For instance, a triple mutation in HMA2/HMA3/HMA4 resulted in significantly stunted plant growth, consistent with the phenotype previously reported for the hma2 hma4 double mutant. Mutations in AAC2 and ER-ANT1 produced small, pale plants. Furthermore, a triple mutation in PIN3/PIN4/PIN7 led to distinct alterations in plant growth and leaf morphology.
In addition, the library revealed previously unreported phenotypes resulting from functional redundancy. For example, mutant line #762—in which the four transporter genes SWEET11–14 were simultaneously knocked out—exhibited smaller shoots and significantly reduced leaf area.
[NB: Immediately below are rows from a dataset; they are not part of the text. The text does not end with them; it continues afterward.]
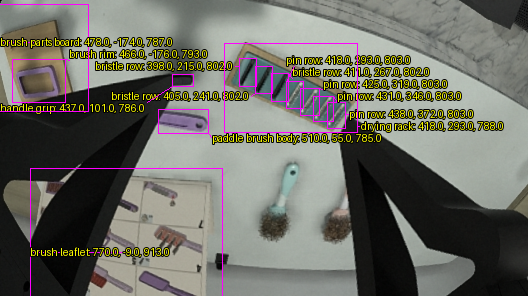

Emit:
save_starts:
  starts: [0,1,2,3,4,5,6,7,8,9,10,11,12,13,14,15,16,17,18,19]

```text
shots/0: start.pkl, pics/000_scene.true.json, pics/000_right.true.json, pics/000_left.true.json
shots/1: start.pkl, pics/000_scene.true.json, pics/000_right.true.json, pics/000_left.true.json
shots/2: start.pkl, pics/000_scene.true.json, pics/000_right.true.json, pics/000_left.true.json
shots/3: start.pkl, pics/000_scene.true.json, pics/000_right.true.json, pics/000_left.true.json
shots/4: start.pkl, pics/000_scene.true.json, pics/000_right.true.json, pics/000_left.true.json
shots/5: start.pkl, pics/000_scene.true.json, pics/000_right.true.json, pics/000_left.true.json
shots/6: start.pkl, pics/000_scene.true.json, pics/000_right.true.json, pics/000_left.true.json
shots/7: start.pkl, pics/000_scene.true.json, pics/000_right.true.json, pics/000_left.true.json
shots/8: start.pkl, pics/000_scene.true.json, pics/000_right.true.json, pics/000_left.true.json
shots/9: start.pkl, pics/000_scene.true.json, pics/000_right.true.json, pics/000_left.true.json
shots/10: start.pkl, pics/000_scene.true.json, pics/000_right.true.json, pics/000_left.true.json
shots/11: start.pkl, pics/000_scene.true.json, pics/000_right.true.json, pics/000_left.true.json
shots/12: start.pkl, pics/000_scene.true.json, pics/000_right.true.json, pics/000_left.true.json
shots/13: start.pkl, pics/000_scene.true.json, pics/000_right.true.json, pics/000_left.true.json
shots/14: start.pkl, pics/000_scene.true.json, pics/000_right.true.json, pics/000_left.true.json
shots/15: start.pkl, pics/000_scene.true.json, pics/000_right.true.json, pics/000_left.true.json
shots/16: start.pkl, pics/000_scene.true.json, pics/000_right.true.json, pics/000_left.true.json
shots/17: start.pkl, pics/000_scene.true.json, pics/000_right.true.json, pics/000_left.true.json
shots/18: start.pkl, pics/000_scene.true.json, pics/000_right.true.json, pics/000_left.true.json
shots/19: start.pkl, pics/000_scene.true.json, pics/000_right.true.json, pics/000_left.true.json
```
Further analysis demonstrated that SWEET13 and SWEET14 transport the cytokinin derivative trans-zeatin (tZ), whereas SWEET11 and SWEET12 do not. However, biochemical characterization indicates that this phenotype cannot be solely attributed to impaired cytokinin transport, suggesting that functional divergence among SWEET family members and other mechanisms collectively contribute to the observed phenotype.
In summary, this study demonstrates that multi-gene CRISPR screening can uncover biological functions that are otherwise masked by functional redundancy within gene families. The use of a multiplex sgRNA library significantly enhances the capacity for targeting entire gene families. Moreover, the CRISPR-GuideMap barcoding strategy effectively resolves the challenge of tracking specific sgRNAs within large-scale plant CRISPR libraries.